Captioning for Accessibility

Add subtitles so your short is accessible and platform-friendly (sound-off viewing). Using moviepy:

from moviepy.editor import SubtitlesClip

generator = lambda txt: TextClip(txt, font='Amiri-SemiBold', fontsize=45, color='white')
subs = [ (0,10,""I chose Virginia Tech because I felt something special about Virginia.""), (10,20,"… etc")]  # list of (start, end, text)
subclip = SubtitlesClip(subs, generator).set_position(("center","90%"))
composite = CompositeVideoClip([trimmed_resized, logo, name_txt, affiliation_txt, subclip])

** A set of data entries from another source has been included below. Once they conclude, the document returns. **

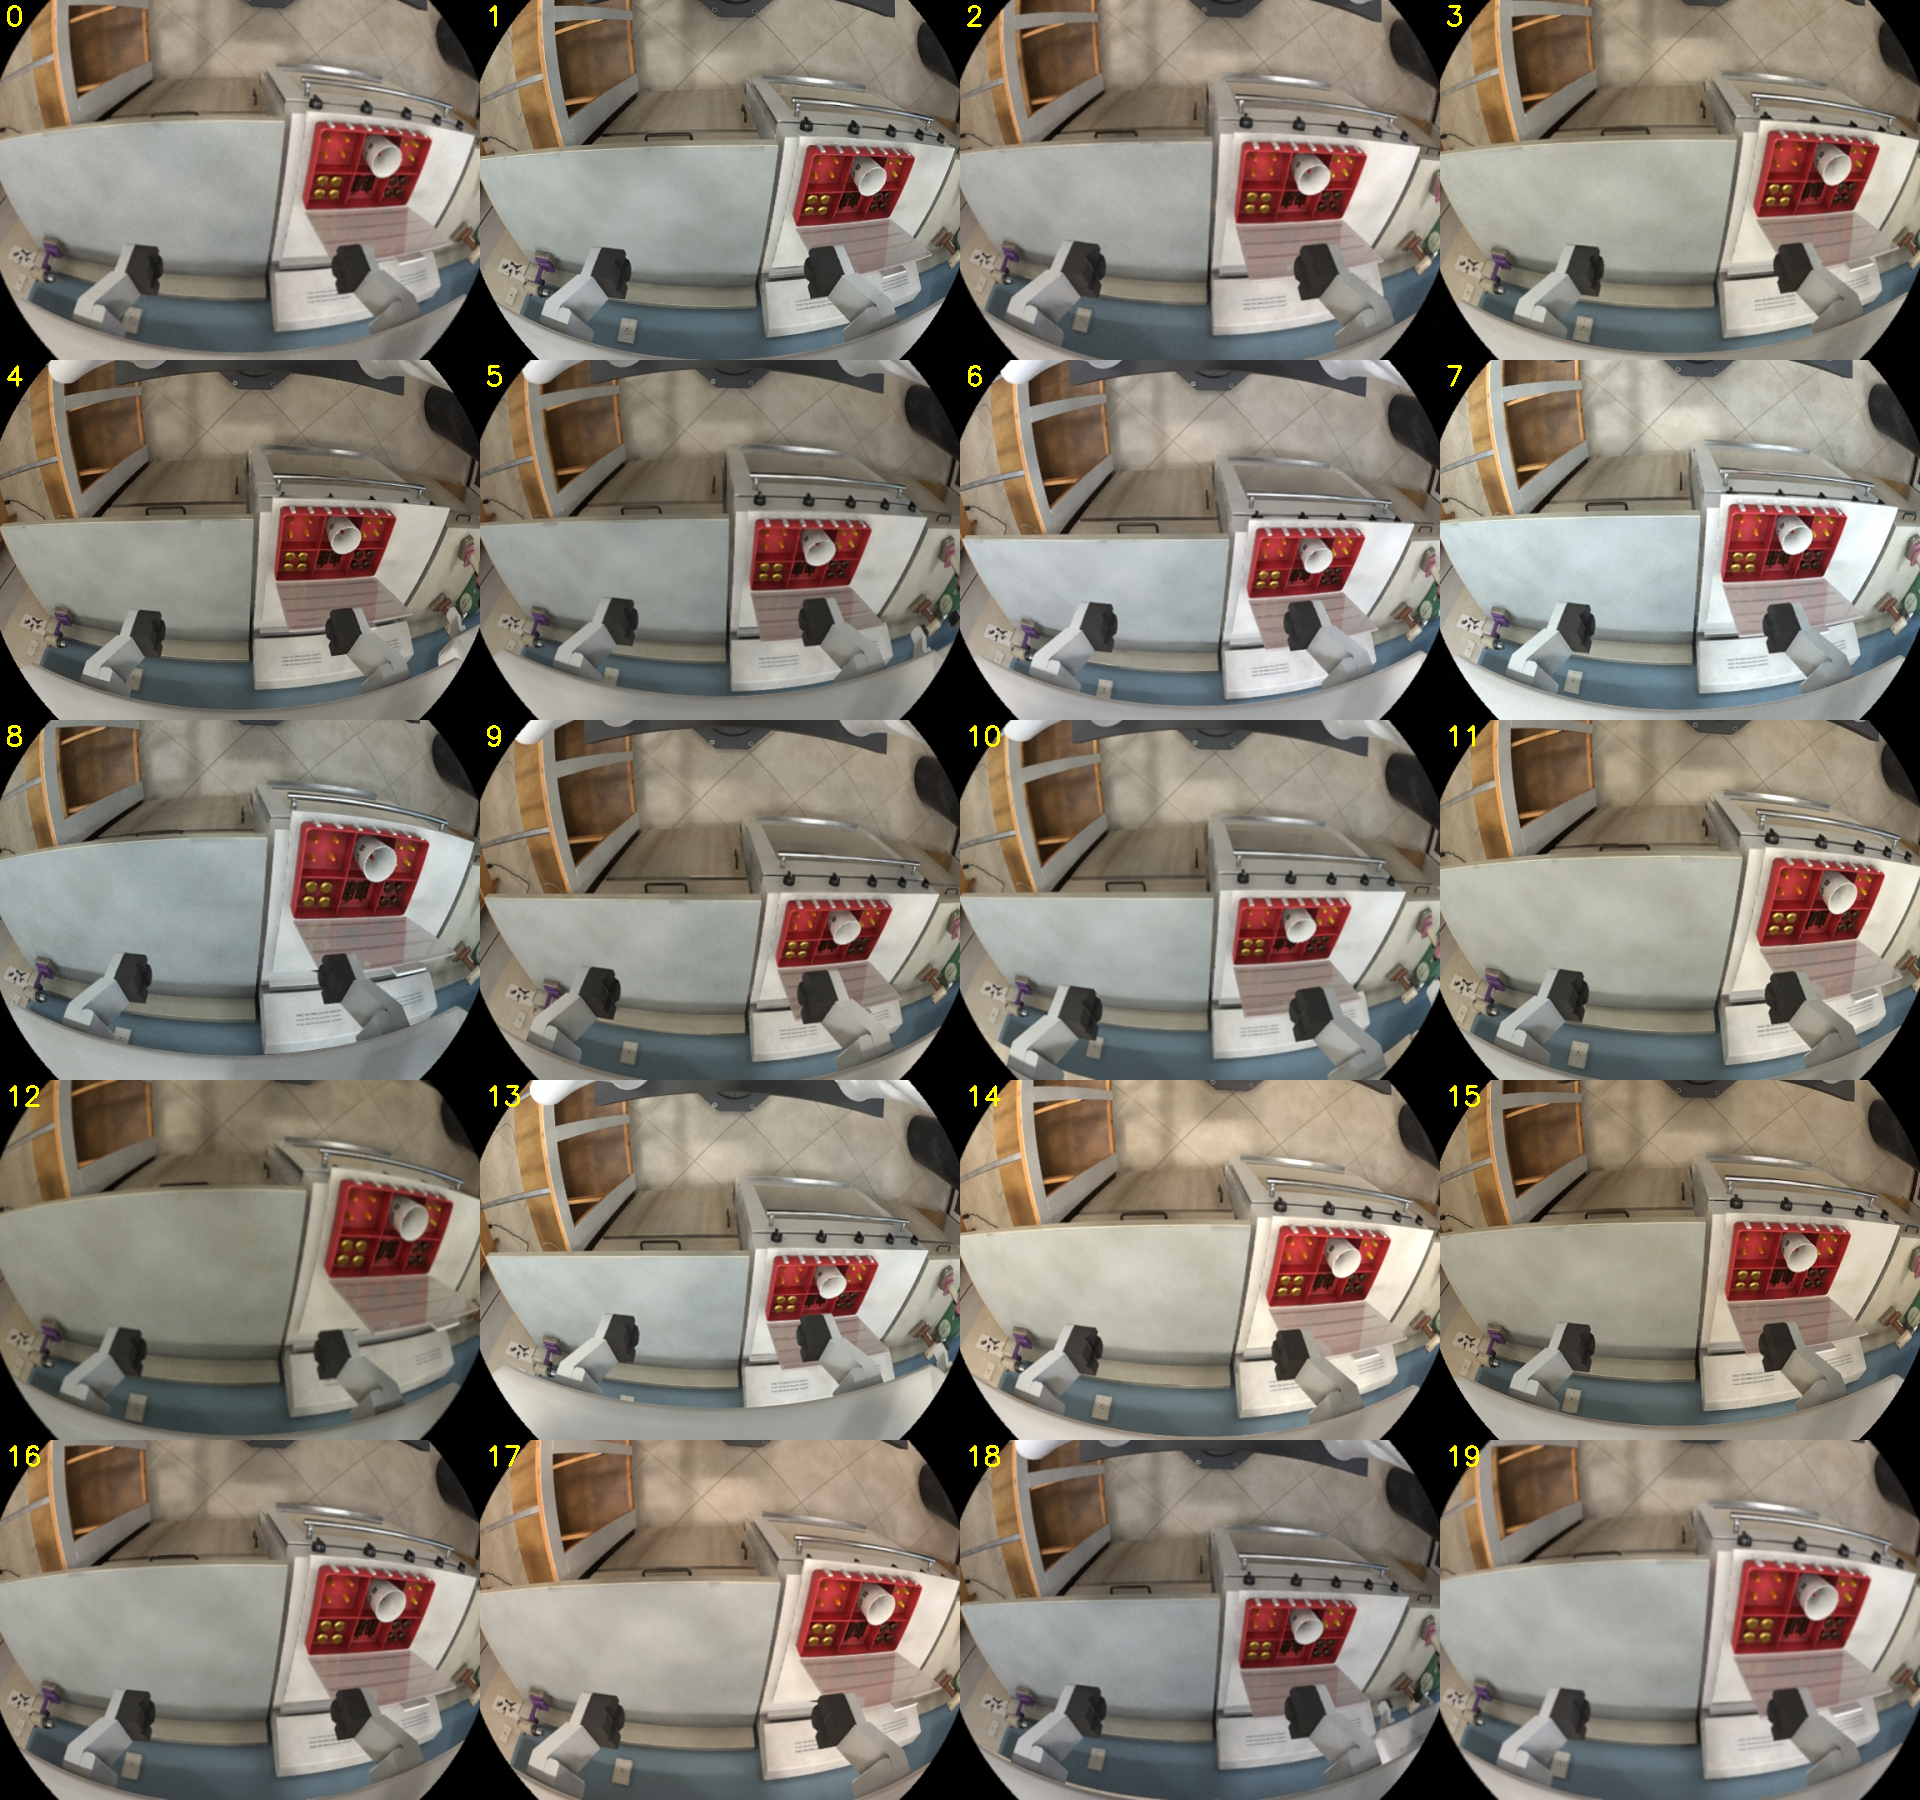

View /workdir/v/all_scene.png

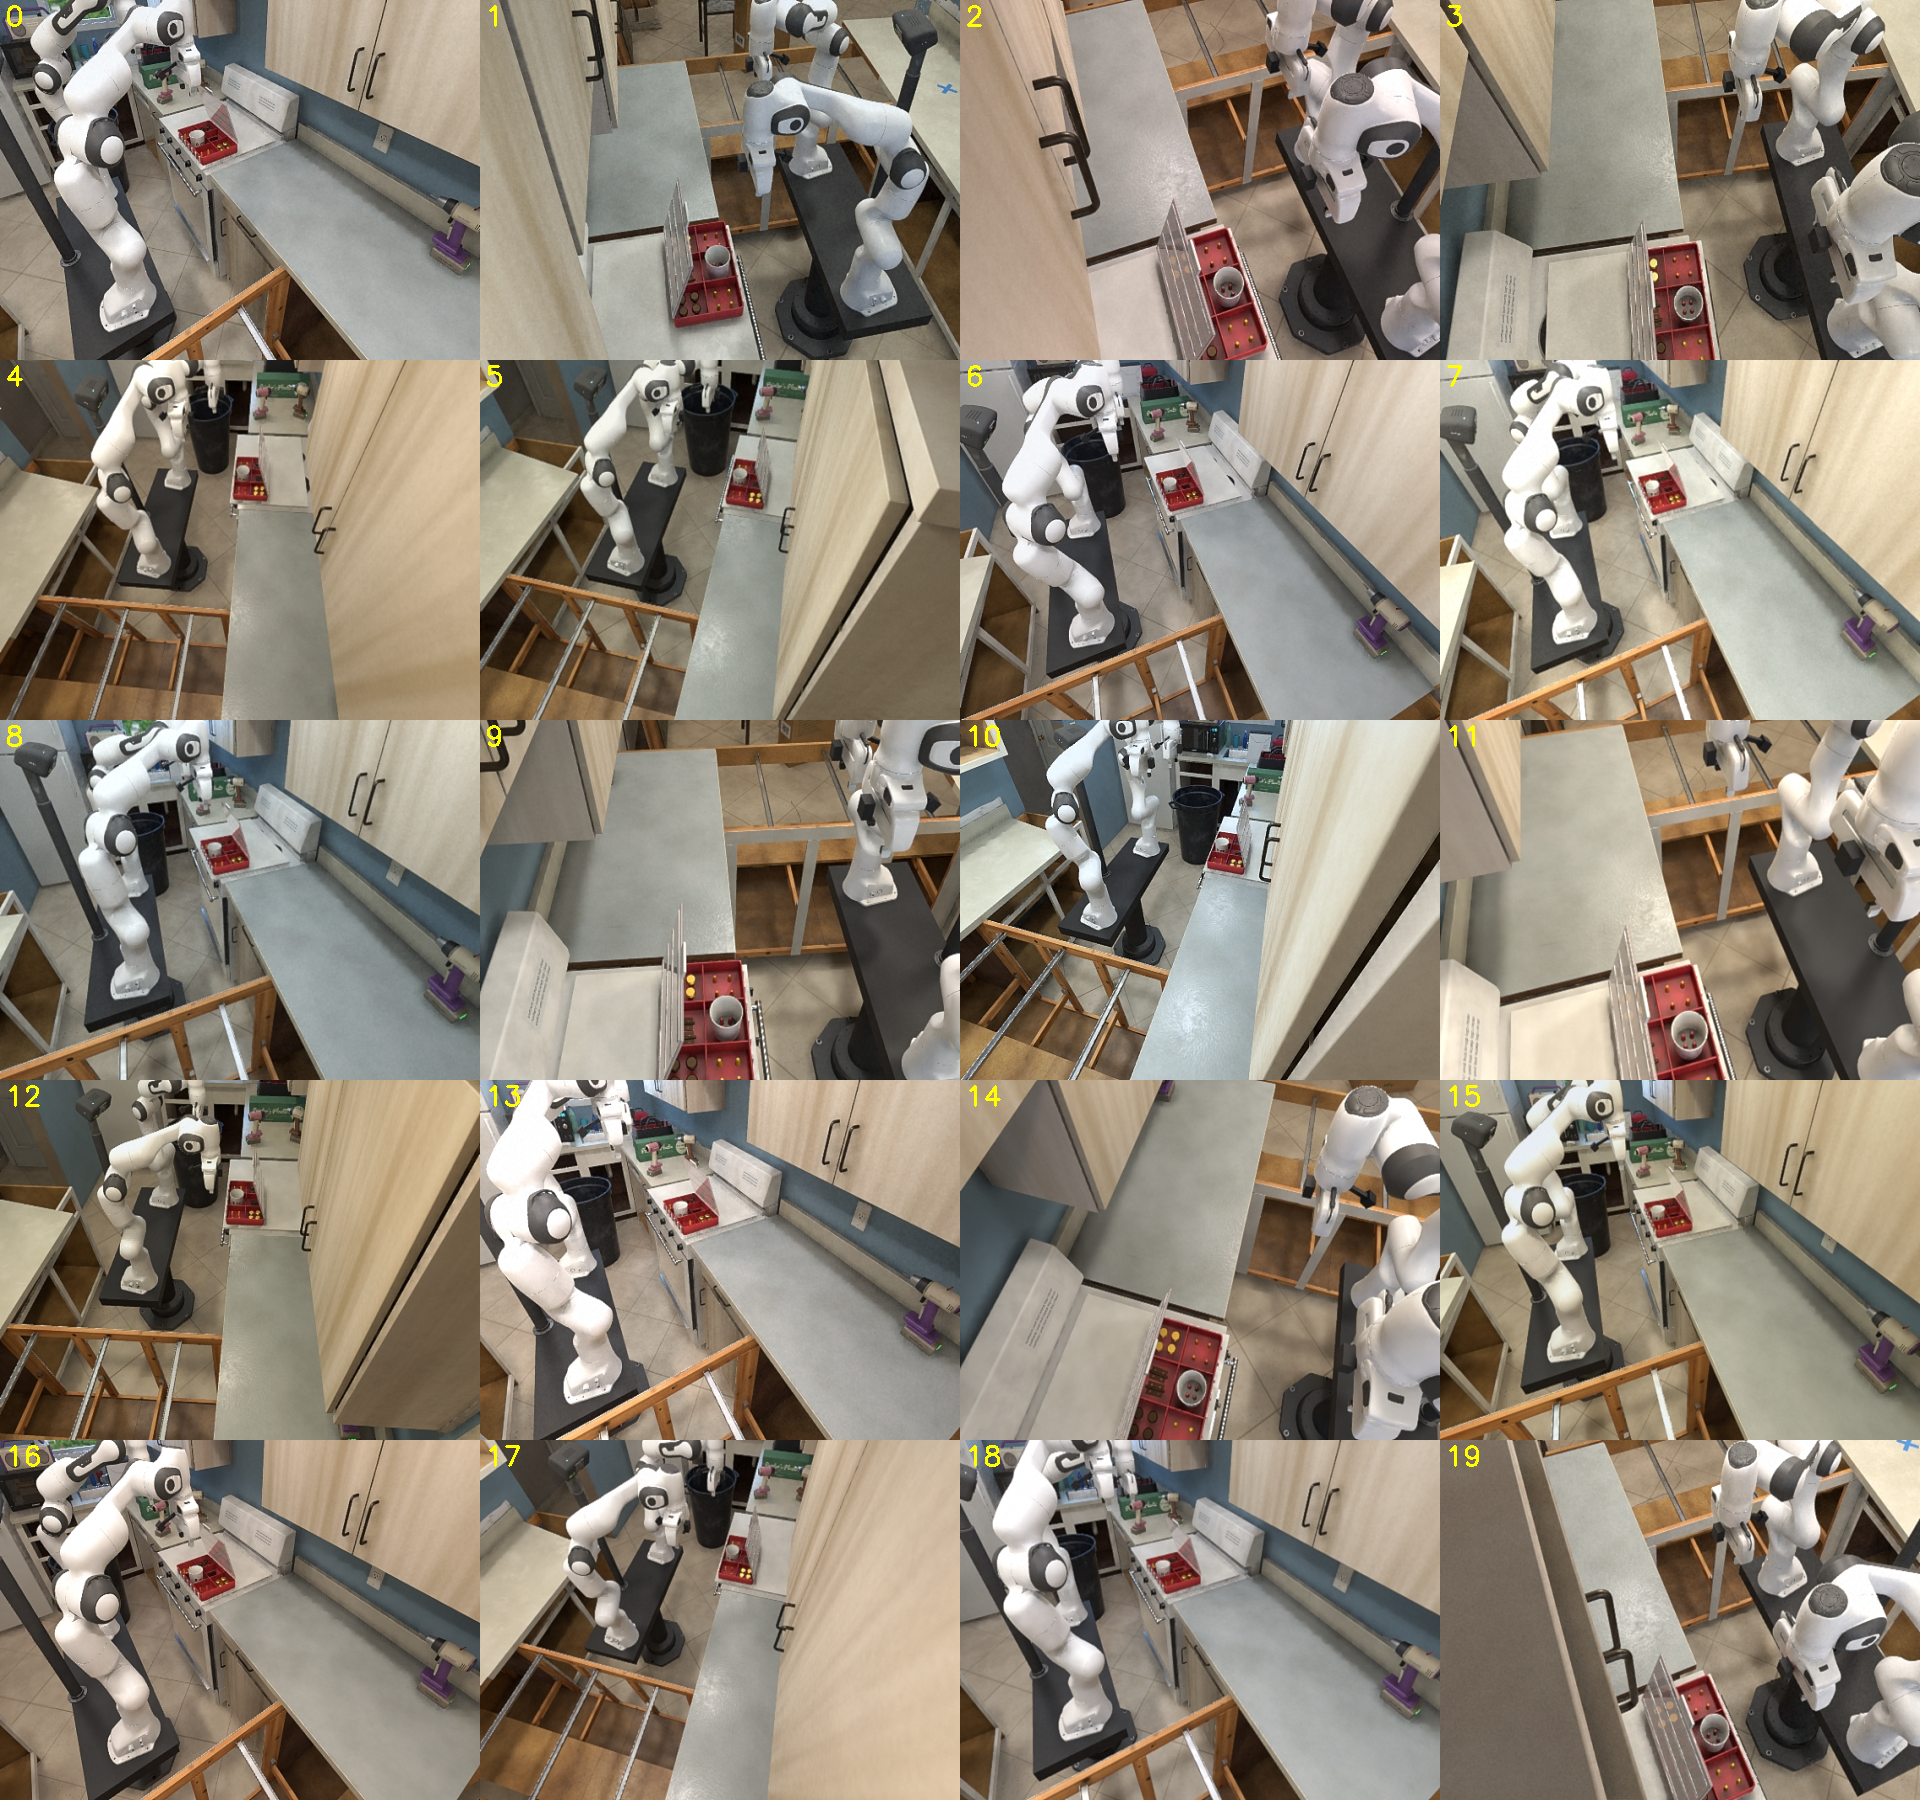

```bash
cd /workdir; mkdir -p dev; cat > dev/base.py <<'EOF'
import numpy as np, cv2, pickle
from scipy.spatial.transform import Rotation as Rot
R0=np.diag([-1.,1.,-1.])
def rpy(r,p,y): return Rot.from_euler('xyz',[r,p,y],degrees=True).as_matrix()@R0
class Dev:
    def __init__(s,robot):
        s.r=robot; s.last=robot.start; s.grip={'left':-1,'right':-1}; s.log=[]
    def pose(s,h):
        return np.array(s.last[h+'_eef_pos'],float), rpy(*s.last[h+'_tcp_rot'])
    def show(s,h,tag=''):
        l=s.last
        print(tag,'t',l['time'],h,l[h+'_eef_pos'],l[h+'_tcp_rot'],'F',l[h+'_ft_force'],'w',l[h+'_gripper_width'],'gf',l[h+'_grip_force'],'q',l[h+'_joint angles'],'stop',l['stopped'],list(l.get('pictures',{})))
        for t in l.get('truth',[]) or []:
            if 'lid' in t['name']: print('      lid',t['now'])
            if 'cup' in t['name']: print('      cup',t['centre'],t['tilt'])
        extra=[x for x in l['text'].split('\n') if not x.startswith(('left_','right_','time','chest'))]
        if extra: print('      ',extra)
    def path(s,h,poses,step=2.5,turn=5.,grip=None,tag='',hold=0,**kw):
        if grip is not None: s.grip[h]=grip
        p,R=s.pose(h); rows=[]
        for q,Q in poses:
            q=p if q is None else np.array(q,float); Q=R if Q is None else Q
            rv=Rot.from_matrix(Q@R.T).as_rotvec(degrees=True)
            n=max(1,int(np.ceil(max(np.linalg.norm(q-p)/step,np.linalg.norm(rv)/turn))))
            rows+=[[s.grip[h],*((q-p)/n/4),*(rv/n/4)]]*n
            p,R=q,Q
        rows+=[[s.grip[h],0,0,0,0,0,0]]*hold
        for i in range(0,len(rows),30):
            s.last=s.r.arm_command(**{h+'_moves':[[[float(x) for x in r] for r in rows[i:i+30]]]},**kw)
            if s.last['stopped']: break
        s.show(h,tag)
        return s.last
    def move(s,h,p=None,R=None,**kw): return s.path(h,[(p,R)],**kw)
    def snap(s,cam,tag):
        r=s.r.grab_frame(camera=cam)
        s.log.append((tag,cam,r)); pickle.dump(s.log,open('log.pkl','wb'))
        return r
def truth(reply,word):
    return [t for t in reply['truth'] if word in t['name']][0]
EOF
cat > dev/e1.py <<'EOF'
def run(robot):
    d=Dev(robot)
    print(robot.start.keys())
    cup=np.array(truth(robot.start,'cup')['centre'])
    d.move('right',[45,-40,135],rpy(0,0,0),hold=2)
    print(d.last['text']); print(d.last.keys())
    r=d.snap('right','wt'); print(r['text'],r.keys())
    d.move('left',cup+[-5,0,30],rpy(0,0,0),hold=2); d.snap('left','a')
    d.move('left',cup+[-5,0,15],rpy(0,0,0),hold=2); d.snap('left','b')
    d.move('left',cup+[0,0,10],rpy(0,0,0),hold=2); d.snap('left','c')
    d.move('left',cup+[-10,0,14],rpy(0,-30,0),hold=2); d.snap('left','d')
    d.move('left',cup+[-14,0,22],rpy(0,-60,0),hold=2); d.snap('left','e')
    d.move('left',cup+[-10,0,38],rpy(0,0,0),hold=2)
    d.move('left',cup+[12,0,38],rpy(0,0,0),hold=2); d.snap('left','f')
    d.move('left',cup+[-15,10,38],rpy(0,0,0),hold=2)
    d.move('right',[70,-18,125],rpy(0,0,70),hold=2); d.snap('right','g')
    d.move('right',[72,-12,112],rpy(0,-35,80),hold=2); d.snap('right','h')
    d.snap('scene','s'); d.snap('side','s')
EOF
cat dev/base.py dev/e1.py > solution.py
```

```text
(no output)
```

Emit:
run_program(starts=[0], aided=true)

This adds timed subtitles at 90% vertical. This is a feature beyond simple overlay; many competitor posts don’t mention accessibility or captions.

Optimising for multiple aspect ratios:

Perhaps you want both 9:16 (mobile) and 1:1 (Instagram feed) versions. You can script a small loop:

for ratio, size in [("9:16",(1080,1920)), ("1:1",(1080,1080))]:
    clip2 = trimmed.resize(newsize=size)
    # reposition overlays appropriately (e.g., bottom lower-third moves)
    output_file2 = OUTPUT_DIR + f"/bruce_smith_confession_{ratio}.mp4"
    clip2.write_videofile(output_file2, fps=30, codec='libx264', audio_codec='aac')

Competitor posts usually don’t explain multi-format output via script.

Scripted branding for reuse:

If you plan to create similar “confession” shorts for different people/organizations, turn your script into a template:

def create_confession_short(person_name, affiliation, video_path, logo_path, quote, duration=45, output_path):
    # load, trim, overlays, etc.
    # reuse code above

You can then call:

create_confession_short("Bruce Smith", "Virginia Tech Hokies", "video_clip.mp4", "logo.png", "I chose Virginia Tech because …", 45, "bruce_smith_confession_short.mp4")

Final Thoughts

If you followed along, you now have a clear blueprint: how to create a “Bruce Smith Virginia Tech Confession” short using Python, from planning through export. Even if you don’t in fact use Bruce Smith or Virginia Tech, the template works for any person/organization “confession” short you want to make.